Examinons cet argument du point de vue du rôle que joue le sport dans la société canadienne et de la raison pour laquelle la grande majorité des Canadiens et des athlètes canadiens ne veulent pas que des substances destinées à augmenter le rendement soient utilisées dans les sports.

D’abord et avant tout, l’usage de substances destinées à augmenter le rendement est interdit dans le sport parce qu’il est nocif pour la santé des athlètes. Chaque substance ou méthode qui figure sur la liste des substances interdites y est parce qu’il y a des preuves scientifique de l’existence d’un lien entre son usage dans le sport et des conséquences néfastes pour la santé. Monsieur Kelly soutient que les athlètes qui les utilisent sont des adultes et que s’ils veulent prendre ce risque, nous devrions les laisser faire. En fait, on pourrait penser que les énormes incitatifs financiers du sport professionnel obligent les athlètes à le faire. Cependant, ce n’est pas que des athlètes qui peuvent être disposés à risquer leur santé et même leur vie que nous devons nous soucier. La recherche nous apprend que la grande majorité des athlètes du monde entier ne veulent pas être forcés à prendre les risques pour la santé associés à l’usage des substances destinées à augmenter le rendement. Si nous laissons les athlètes qui sont disposés à prendre le risque d’utiliser des substances destinées à augmenter le rendement le faire, les autres athlètes seront pratiquement obligés d’en faire autant pour les suivre. Si nous faisions cela, nous manquerions à l’obligation de diligence que nous avons vis-à-vis de nos athlètes en tant qu’employeurs, organismes de réglementation des sports et autorités publiques.

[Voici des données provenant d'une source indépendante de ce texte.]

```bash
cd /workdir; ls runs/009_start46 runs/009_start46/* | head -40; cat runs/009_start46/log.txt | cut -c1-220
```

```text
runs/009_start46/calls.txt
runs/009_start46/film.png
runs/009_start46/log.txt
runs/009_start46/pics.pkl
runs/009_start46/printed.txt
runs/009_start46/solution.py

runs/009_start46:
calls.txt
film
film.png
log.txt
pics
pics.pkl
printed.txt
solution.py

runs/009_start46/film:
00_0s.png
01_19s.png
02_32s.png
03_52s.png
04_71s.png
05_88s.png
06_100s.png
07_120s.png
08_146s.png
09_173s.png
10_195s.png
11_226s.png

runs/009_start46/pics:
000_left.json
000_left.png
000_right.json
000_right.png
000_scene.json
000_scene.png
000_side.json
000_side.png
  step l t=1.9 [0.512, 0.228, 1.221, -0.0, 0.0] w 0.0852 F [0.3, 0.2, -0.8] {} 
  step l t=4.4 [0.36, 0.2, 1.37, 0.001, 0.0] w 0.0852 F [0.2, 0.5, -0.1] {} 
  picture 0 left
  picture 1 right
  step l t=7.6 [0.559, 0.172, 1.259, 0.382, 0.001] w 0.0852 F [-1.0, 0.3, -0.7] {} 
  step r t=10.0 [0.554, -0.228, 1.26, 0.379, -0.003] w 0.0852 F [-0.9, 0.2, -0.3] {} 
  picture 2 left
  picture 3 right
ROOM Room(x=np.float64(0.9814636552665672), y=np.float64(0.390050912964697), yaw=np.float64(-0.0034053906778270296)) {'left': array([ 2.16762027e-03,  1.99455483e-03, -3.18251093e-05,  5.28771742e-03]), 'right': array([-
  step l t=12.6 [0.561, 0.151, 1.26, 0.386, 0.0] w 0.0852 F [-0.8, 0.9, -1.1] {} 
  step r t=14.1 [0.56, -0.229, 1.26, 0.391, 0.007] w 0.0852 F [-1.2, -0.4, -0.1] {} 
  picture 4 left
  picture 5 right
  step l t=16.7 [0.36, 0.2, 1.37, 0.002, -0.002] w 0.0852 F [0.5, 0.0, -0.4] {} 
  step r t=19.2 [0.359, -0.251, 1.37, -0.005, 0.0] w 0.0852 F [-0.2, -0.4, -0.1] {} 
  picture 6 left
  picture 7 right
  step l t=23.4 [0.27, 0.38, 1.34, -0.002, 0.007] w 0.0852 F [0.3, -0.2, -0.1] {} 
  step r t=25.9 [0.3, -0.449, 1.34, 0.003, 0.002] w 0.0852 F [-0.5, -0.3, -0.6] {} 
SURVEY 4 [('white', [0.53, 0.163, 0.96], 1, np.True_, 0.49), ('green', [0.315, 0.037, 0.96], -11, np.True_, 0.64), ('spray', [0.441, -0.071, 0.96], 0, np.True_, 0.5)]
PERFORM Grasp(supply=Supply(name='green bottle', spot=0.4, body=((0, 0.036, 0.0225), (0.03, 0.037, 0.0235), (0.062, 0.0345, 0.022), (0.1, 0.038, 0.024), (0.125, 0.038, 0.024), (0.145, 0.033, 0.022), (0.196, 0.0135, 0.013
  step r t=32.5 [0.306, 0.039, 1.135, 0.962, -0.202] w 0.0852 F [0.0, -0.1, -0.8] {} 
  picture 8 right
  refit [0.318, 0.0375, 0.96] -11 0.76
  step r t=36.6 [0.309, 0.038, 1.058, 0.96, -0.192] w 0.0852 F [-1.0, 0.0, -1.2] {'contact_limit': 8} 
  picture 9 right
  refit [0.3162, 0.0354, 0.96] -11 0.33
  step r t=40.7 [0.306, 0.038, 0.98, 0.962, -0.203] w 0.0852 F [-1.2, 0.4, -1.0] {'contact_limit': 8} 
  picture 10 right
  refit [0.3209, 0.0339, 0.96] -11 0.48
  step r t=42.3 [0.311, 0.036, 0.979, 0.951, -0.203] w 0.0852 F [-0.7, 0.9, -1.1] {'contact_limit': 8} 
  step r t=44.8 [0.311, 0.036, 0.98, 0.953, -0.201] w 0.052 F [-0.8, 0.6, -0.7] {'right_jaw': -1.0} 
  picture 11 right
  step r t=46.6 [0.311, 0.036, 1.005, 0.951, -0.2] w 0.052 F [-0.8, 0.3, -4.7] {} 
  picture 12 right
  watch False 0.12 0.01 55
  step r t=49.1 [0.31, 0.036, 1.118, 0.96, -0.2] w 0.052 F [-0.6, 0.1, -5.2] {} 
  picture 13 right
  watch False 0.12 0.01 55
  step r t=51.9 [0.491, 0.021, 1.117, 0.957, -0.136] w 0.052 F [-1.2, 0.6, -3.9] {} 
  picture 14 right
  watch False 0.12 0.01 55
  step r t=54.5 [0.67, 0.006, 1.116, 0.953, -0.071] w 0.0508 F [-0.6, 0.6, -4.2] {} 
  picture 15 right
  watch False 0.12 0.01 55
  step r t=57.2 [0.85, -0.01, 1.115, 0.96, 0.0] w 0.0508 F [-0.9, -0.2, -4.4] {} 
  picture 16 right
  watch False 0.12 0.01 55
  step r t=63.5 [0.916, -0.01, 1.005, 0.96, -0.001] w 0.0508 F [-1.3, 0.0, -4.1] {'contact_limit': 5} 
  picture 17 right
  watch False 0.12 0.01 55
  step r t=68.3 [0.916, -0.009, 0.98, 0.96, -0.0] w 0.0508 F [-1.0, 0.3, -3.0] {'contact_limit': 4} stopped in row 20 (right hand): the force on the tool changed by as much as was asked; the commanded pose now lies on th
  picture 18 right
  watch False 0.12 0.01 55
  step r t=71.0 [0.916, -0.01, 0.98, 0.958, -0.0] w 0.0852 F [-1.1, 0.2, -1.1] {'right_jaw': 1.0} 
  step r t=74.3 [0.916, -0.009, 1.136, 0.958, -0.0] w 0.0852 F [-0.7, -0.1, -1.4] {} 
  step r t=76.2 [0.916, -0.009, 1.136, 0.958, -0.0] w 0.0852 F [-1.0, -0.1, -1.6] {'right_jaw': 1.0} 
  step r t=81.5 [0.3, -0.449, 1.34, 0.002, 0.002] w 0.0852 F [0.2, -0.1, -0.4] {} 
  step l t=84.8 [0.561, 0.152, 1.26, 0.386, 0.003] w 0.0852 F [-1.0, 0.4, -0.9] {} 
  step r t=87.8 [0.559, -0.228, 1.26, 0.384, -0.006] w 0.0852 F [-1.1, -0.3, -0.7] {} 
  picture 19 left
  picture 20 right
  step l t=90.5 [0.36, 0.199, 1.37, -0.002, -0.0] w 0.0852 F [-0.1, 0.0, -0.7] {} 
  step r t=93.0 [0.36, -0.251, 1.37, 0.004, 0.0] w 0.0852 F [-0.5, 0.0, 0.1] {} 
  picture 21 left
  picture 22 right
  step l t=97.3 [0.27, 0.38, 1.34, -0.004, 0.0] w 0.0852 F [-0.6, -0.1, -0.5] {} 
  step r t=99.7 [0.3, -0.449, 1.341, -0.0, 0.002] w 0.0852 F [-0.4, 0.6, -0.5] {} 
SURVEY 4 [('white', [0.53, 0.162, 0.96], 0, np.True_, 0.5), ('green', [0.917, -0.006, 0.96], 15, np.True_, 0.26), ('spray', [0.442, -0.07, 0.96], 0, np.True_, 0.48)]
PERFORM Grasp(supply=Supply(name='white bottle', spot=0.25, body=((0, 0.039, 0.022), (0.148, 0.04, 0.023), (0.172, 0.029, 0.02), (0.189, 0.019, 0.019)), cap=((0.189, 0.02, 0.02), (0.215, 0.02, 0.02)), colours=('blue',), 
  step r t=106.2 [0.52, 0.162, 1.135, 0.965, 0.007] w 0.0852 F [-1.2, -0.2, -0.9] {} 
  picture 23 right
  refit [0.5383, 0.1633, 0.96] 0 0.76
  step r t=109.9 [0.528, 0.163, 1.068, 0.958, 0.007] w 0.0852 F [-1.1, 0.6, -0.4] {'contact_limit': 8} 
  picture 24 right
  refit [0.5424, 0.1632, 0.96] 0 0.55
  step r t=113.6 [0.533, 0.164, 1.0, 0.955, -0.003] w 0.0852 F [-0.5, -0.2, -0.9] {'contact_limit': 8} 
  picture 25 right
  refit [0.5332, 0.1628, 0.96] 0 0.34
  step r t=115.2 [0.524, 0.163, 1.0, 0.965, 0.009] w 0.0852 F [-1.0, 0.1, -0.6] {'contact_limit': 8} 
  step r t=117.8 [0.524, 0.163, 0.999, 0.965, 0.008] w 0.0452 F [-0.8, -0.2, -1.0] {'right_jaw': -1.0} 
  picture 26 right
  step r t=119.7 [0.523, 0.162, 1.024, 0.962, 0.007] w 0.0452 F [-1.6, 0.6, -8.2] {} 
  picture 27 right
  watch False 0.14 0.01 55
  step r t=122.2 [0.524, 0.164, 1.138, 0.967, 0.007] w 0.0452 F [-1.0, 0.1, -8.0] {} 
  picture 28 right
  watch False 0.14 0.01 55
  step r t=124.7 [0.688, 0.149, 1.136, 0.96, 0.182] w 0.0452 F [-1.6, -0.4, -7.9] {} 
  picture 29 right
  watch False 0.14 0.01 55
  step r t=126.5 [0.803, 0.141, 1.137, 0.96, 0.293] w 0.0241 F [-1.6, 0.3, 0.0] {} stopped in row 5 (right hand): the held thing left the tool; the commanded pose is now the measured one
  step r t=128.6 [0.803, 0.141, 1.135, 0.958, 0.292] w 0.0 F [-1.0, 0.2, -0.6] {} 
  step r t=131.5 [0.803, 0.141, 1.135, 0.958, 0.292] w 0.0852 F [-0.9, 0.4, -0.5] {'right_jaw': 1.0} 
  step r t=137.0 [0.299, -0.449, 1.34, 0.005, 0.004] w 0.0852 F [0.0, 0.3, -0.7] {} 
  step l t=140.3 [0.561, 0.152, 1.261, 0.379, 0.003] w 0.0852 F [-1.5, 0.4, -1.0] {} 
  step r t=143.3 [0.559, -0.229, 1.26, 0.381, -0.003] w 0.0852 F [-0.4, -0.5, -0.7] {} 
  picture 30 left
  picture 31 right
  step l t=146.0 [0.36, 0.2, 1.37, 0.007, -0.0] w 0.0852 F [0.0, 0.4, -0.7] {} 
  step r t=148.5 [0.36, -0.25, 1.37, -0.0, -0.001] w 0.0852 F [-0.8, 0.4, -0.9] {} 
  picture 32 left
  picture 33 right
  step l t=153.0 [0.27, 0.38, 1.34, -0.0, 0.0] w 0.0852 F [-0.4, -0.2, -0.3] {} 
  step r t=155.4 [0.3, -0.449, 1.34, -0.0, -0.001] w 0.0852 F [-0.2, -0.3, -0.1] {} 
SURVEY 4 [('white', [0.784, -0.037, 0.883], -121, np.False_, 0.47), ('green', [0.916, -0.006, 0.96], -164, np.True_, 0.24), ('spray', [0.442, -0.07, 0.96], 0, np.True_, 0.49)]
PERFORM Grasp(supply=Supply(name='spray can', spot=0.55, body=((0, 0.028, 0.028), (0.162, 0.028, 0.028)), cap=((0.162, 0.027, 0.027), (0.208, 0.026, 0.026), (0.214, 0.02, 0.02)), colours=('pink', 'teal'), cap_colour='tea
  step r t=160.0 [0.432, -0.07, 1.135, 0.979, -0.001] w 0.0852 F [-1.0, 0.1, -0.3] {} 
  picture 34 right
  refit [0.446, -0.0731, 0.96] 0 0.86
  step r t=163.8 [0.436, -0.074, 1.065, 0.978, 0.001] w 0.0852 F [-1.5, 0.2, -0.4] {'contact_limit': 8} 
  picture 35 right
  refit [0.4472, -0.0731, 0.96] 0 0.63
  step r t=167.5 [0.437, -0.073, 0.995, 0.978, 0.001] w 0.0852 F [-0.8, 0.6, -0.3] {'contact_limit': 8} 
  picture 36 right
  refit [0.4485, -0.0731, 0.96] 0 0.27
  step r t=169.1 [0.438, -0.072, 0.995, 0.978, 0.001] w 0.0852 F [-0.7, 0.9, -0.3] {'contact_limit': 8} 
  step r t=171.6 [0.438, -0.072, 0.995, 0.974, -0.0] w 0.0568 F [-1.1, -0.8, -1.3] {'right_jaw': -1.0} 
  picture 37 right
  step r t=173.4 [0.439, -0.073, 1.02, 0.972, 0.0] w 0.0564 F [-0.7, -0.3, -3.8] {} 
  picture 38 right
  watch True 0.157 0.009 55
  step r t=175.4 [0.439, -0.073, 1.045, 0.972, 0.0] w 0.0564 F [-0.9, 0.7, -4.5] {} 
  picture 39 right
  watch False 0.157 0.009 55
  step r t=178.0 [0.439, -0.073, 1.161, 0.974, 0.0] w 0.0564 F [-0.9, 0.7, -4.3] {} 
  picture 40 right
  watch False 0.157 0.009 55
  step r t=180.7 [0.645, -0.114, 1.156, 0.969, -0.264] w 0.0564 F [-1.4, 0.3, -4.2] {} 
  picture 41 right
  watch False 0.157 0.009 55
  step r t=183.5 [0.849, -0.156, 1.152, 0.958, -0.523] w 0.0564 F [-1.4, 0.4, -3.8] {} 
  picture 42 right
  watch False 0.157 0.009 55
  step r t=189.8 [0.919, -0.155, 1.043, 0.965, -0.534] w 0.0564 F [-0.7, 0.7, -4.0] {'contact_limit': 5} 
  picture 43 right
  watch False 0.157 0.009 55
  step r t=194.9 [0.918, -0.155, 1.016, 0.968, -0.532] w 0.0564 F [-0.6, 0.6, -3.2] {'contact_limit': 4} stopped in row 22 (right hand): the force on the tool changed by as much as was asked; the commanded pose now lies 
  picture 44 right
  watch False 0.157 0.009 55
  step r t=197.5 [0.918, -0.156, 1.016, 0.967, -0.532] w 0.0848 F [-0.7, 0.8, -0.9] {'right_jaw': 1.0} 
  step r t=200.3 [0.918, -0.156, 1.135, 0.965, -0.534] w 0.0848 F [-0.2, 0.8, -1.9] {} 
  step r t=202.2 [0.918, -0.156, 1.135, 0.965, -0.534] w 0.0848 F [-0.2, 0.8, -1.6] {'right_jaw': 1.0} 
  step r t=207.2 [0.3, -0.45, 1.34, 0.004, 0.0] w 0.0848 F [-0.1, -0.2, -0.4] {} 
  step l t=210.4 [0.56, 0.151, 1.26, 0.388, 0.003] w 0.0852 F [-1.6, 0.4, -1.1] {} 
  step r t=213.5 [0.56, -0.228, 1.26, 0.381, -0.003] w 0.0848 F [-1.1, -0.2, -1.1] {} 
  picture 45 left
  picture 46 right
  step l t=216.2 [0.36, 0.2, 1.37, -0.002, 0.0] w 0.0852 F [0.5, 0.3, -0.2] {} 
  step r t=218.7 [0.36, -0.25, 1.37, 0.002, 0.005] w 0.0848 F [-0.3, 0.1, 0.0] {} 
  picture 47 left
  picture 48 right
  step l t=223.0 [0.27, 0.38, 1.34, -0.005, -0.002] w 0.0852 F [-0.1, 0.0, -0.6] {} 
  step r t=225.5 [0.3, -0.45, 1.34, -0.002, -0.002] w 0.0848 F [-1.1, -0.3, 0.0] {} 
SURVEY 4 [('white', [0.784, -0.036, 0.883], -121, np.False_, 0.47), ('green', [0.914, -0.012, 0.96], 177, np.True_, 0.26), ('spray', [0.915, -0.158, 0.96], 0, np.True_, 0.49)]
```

De plus, l’usage des substances destinées à augmenter le rendement dans le sport est une fraude pure et simple. La fraude n’a sa place dans aucun domaine. Monsieur Kelly soutiendrait-il aussi que l’on peut gagner des millions de dollars en affaires en commettant des fraudes et que, par conséquent, qui ne le ferait pas? Sinon, pourquoi alors soutient-il qu’il est acceptable de gagner des millions de dollars dans le sport en commettant une fraude par l’usage de substances destinées à augmenter le rendement?

Mais il y a une raison encore plus convaincante d’avoir des règles contre l’usage des substances destinées à augmenter le rendement dans le sport, et cette raison est tout simplement l’impact que nos meilleurs athlètes ont, par l’exemple qu’ils donnent, sur les décisions et les comportements des jeunes enfants. Si le message que nous transmettons aux jeunes enfants dans le sport est que « le seul moyen de réussir est d’utiliser des substances destinées à augmenter le rendement », alors nos enfants deviendront des victimes consentantes, trop jeunes et impressionnables pour comprendre. Ceci créerait à l’échelle mondiale un problème de santé publique d’une ampleur incalculable.

Oui, le sport nous divertit. Mais le sport est beaucoup plus qu’un simple divertissement. Le sport est un actif public incroyablement précieux. Il est susceptible de faire un bien énorme à nos collectivités et à notre pays. Lorsque nous faisons du sport correctement, lorsque le sport repose sur des valeurs et des principes qui consistent entre autres à demeurer en santé, à respecter les autres et à faire preuve d’esprit sportif, alors le sport peut développer la moralité de nos enfants, renforcer nos collectivités et accroître nos chances d’exceller sur la scène mondiale. C’est pourquoi les substances destinées à augmenter le rendement n’ont pas leur place dans le sport! Elles privent le sport et nos athlètes de ces avantages.

Adam van Koeverden, l’un de nos plus grands athlètes olympiques, le sait. Il a répondu (http://goo.gl/Gq8zdL) très vite à l’article néfaste de monsieur Kelly. Bien joué, Adam! Adam défend l’intégrité du sport et incite la prochaine génération de Canadiens à participer au sport pur.

Nous avons tous la responsabilité de défendre l’intégrité du sport, de protéger les athlètes et les jeunes enfants des pressions exercées sur eux pour qu’ils utilisent des substances destinées à augmenter le rendement, et d’aider le sport à réaliser son potentiel pour nos enfants, nos collectivités et notre pays, les journalistes comme les autres!